The day in general felt purposeful in many ways.  But it wasn’t until we got home that the extent of Ayden’s purposefulness really hit me.  A coworker had dropped off a gift for us, and it was sitting on our coffee table when we got home.  There was a hand written, 3 page letter.  The first page was thanking us for sharing Ayden’s story.  Thanking us for being open and vulnerable, and how it has impacted others more than we will know.  The second page explained part of the reason behind the gratitude.  This individual has a one year old son, whose heart stopped during a routine CT scan.  She explained that it took the knowledge and skill of 50+ people to get her little boy through the crisis.  He is alive and well now.  He is okay.  But part of what revived him, were two of the very things that the research study Ayden is being a part of is seeking to accomplish.  Those same two things saved her baby boy’s life.  We had been told that the research study Ayden is a part of will save countless lives all over the world.  It’s nice to be told that.  But hearing of a specific instance, knowing the name of the little boy who was saved, knowing the heart of the momma who almost lost her son, makes it real.  It provided a glimpse into so much purpose behind our baby girl, and what she will help accomplish.  To hear the gratitude of a mother who doesn’t have to experience the grief we are experiencing, was so meaningful.  It meant so much.  The third page of the letter spoke of her baby girl she lost at 4 months gestation.  Little Willa Tupper.  She shared that she always feared her little Willa would be forgotten, and assured me that our Ayden would never be forgotten.  Her letter ended with “You can have confidence that Ayden’s story is going to continue.  Her story did not stop at her beautiful birth.  Ayden will be in my heart forever.”

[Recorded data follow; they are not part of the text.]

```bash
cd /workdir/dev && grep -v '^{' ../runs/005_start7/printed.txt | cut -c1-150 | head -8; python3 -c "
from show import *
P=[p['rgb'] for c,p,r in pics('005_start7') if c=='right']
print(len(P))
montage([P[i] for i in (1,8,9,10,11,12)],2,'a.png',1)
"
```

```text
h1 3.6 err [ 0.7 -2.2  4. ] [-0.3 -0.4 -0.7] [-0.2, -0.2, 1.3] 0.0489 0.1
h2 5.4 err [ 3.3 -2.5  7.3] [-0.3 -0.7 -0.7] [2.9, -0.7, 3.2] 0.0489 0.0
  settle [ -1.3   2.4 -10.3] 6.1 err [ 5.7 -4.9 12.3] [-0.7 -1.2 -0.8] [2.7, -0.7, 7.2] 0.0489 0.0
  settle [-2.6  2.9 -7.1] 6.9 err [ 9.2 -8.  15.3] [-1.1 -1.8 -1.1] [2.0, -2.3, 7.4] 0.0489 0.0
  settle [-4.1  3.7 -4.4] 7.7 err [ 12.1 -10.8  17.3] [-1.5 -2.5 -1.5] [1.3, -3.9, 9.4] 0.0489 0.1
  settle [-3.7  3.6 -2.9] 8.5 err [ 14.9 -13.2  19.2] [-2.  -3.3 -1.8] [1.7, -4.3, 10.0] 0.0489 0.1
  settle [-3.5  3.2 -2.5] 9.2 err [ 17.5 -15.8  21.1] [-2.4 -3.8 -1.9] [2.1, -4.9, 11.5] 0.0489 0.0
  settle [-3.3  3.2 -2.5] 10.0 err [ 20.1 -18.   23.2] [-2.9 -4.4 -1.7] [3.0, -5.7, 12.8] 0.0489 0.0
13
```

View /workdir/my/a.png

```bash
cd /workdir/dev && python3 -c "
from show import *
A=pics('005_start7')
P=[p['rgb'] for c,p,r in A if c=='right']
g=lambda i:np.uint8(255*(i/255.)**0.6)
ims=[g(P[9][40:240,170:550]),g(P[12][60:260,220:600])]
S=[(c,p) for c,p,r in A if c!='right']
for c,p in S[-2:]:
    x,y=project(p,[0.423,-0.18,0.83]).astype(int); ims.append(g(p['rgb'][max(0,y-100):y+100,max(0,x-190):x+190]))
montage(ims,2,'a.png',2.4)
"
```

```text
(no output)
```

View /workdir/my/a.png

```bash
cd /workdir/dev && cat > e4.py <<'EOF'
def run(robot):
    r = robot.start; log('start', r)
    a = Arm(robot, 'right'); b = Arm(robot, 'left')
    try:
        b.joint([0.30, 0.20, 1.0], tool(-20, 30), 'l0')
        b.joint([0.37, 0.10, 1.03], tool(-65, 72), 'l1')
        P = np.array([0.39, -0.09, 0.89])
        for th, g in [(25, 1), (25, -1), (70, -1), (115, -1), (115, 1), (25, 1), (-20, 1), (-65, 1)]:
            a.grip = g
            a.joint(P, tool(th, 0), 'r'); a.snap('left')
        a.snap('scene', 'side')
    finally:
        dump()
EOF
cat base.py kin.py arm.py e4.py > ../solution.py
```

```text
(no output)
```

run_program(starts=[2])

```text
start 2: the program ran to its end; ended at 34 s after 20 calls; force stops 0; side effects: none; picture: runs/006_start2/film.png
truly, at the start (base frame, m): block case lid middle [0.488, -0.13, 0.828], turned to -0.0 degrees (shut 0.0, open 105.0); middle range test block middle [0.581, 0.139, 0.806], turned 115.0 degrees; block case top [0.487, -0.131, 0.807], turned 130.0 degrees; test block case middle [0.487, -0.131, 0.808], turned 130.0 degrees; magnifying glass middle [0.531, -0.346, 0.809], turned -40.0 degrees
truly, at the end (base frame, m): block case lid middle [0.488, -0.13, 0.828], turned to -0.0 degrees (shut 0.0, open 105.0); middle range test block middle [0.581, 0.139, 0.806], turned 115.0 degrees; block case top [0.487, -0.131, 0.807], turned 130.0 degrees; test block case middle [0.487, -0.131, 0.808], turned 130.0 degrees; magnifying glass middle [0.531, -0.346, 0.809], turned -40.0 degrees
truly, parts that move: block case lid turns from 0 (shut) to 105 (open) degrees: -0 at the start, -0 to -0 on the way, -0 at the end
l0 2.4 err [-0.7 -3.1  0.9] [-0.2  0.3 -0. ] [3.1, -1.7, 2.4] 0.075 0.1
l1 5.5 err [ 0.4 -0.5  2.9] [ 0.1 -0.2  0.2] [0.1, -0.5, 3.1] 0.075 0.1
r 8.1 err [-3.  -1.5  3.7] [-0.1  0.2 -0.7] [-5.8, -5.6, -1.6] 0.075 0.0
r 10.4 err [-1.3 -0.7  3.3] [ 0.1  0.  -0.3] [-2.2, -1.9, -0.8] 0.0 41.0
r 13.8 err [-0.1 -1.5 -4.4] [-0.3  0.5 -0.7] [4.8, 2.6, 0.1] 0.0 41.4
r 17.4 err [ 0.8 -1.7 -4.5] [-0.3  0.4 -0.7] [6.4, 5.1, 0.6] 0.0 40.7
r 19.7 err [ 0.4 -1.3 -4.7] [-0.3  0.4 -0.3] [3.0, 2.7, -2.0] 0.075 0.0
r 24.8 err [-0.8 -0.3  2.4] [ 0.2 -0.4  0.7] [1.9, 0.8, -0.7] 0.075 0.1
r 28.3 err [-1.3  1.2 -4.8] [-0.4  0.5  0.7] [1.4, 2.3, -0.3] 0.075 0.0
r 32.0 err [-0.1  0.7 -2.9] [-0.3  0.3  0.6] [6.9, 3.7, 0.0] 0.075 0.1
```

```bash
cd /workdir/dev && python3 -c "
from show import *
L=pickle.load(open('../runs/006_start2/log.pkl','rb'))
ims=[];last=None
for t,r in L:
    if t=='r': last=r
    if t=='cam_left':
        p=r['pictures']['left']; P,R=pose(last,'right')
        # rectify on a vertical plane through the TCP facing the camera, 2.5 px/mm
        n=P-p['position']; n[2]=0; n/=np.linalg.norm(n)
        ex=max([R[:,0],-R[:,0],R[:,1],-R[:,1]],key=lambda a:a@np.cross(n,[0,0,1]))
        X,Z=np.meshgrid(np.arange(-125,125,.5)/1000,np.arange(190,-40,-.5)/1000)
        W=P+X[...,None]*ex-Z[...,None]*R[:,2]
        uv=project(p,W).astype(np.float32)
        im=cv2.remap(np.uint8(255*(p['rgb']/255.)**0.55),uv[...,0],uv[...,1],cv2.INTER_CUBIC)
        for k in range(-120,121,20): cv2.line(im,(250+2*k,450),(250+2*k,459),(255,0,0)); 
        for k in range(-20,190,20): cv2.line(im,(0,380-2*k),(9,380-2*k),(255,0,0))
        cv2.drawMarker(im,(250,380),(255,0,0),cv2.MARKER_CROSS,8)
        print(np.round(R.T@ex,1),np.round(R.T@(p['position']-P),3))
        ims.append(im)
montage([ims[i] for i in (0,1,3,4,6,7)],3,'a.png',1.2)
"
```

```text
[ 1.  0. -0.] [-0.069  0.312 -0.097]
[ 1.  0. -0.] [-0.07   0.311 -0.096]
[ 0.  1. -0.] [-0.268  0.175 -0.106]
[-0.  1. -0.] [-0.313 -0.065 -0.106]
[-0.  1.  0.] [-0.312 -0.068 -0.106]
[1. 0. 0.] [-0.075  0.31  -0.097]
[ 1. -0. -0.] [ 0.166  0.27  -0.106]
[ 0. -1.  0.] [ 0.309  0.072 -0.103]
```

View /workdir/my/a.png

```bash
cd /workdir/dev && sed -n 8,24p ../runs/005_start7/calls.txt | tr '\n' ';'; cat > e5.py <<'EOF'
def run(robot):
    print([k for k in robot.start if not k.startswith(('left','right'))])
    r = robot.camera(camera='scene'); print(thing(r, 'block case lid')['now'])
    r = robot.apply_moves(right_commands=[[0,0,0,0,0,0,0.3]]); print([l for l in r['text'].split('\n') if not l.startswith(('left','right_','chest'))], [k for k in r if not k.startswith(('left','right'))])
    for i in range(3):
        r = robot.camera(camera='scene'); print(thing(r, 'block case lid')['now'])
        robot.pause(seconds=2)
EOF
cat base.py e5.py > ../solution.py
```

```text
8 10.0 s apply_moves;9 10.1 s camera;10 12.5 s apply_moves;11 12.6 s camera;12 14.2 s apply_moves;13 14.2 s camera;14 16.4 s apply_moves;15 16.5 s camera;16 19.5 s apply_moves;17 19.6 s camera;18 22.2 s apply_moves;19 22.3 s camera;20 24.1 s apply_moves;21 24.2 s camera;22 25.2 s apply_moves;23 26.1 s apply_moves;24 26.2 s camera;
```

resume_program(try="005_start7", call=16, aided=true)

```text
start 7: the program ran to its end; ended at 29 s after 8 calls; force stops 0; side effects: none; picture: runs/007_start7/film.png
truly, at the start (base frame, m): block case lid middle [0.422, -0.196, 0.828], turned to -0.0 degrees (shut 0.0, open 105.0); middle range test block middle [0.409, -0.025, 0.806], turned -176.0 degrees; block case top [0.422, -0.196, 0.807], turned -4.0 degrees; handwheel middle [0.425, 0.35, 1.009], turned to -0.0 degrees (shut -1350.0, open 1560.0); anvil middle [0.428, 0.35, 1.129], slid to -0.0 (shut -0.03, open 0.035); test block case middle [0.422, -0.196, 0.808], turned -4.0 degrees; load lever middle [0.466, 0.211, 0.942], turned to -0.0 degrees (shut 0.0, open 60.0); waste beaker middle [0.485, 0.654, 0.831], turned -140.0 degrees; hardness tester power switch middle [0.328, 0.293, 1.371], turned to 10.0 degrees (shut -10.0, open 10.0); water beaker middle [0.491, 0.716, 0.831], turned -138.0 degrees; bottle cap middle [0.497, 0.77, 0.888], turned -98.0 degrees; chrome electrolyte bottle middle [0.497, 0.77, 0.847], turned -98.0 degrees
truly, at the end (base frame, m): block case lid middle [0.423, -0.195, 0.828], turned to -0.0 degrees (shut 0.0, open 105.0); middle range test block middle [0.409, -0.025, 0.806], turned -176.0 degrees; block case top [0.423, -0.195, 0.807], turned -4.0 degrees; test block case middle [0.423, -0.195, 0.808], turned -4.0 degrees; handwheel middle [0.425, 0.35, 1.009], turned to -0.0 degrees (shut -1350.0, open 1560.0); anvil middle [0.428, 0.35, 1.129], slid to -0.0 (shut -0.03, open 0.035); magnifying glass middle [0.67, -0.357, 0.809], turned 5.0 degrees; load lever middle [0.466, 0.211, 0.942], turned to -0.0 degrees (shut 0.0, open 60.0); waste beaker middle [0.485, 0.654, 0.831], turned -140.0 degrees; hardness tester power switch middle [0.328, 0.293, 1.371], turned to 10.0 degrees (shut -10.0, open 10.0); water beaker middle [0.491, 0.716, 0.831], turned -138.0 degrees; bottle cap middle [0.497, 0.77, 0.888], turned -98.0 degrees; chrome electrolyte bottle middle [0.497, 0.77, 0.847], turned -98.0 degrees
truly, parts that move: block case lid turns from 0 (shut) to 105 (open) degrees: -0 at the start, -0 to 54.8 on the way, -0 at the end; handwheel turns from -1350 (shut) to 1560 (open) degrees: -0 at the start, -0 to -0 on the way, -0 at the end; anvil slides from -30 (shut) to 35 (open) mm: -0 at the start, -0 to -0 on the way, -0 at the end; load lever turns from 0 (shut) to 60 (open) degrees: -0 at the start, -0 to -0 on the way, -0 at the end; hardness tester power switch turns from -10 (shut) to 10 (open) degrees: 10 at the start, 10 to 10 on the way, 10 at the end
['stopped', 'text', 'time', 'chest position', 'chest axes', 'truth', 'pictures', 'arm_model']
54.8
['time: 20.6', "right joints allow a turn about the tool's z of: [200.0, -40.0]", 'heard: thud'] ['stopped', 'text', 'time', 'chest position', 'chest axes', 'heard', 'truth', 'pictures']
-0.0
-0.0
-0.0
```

Unless you’ve lost a child, and had the fear that someday you will be the only one that remembers her/him, you will never know how much words like that mean. 

Remember how earlier that day I asked God to show me something that would allow me to see part of His plan for our horrific circumstances?  I didn’t even realize until later that night as I was lying in bed talking to Nathan, how many things He had shown me that day, in answer to that prayer.  I have only mentioned a few of the things He showed us, but there were many more.  God is good, even when our world is everything but good.  God is faithful.  God hears our prayers.  God answers our prayers, even if they aren’t in the way we want them to be answered. 

The pain of losing Ayden did not subside that day.  But there was purpose in spite of the pain.  There was a glimpse of something greater, despite our circumstances.  There was hope behind the loss.  There was comfort alongside the pain.  I still wish with all my heart that our baby girl was still with us.  But I have accepted our circumstances.  I have accepted the fact that she has left us.  And I am choosing to seek out a greater purpose for our grief, and let her story continue to change and save lives.  I probably won’t ever know the full extent of Ayden’s purpose and impact.  But I hope I get to hear many more stories, and many more ways she has touched others.  Please continue to share any of these moments with us. 

Our baby girl had purpose.  She has purpose.  For that I am forever grateful.